Image matting aims at extracting foreground elements from an image by means of color and opacity (alpha) estimation. While a lot of progress has been made in recent years on improving the accuracy of matting techniques, one common problem persisted: the low speed of matte computation. We present the first real-time matting technique for natural images and videos. Our technique is based on the observation that, for small neighborhoods, pixels tend to share similar attributes. Therefore, independently treating each pixel in the unknown regions of a trimap results in a lot of redundant work. We show how this computation can be significantly and safely reduced by means of a careful selection of pairs of background and foreground samples. Our technique achieves speedups of up to two orders of magnitude compared to previous ones, while producing high-quality alpha mattes. The quality of our results has been verified through an independent benchmark.

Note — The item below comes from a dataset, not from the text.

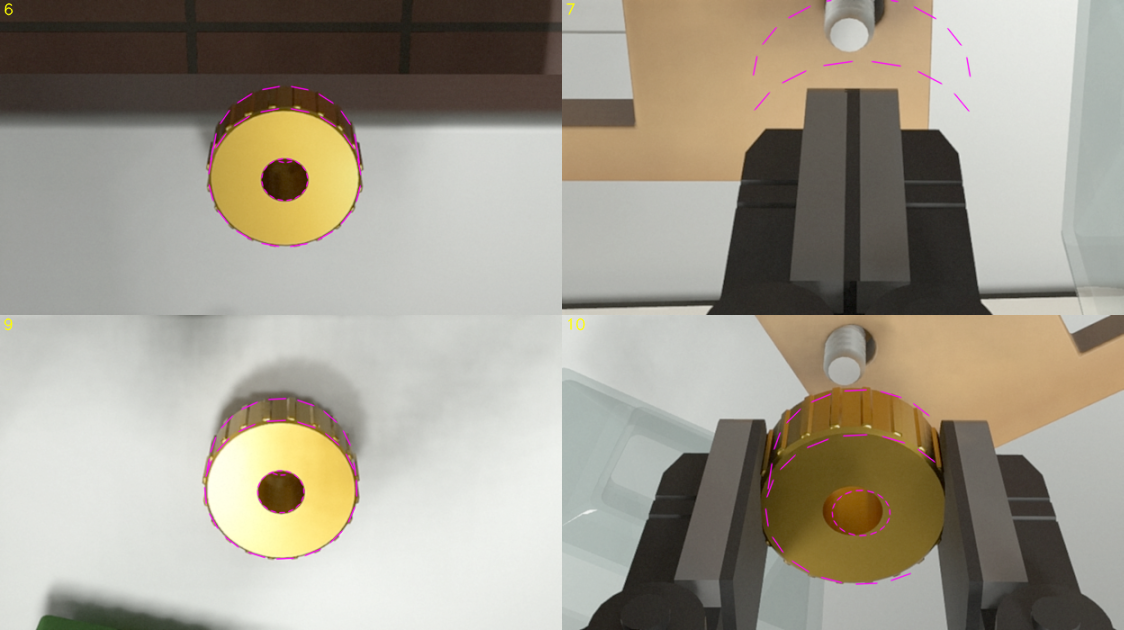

The speed of our technique enables, for the first time, real-time alpha matting of videos, and has the potential to enable a new class of exciting applications.

Downloads

Demo

Shared Matting demo for Linux 64-bit (2.7 MB)
Version 1.0, December 2010.

NOTE: Download here a precompiled binary for libboost_program_options.so.1.40.0.

Material

Full paper (1.6 MB, 10 pages)

Eurographics Association Copyright Notice: Permission to make digital or hard copies of part or all of this work for personal or classroom use is granted without fee provided that copies are not made or distributed for profit or commercial advantage and that copies bear this notice and the full citation on the first page. Copyrights for components of this work owned by others than Eurographics must be honored

Data

Below you can find intermediary results generated by our sample gathering and sample refinement steps. Each tgz archive contains the following images: expanded trimap, foreground color, background color, alpha value (including low-frequency alpha), confidence value and variance value. The original input images and trimaps are available from the alphamatting.com evaluation website.

doll donkey elephant net pineapple
plant plasticbag troll GT04

Results

Video

Images

GT01 GT04 GT07 GT09 GT18 GT21 GT22

Benchmark

Comparison of our technique (Shared Matting) against the state-of-the-art is available at the alphamatting.com evaluation website. The runtimes of our real-time matting technique for the images in this benchmark, using the most conservative trimaps, are as follows:

Image # of pixels % Unknown Time (sec)
elephant 536,800 16% 0.029
donkey 455,200 17% 0.028
pineapple 481,600 20% 0.032
doll 451,200 25% 0.034
plasticbag 529,600 28% 0.040
plant 425,600 35% 0.038
troll 512,000 40% 0.045
net 496,000 51% 0.056

FAQ

How does one processes pixels which do not find any foreground and/or background samples during the sample gathering?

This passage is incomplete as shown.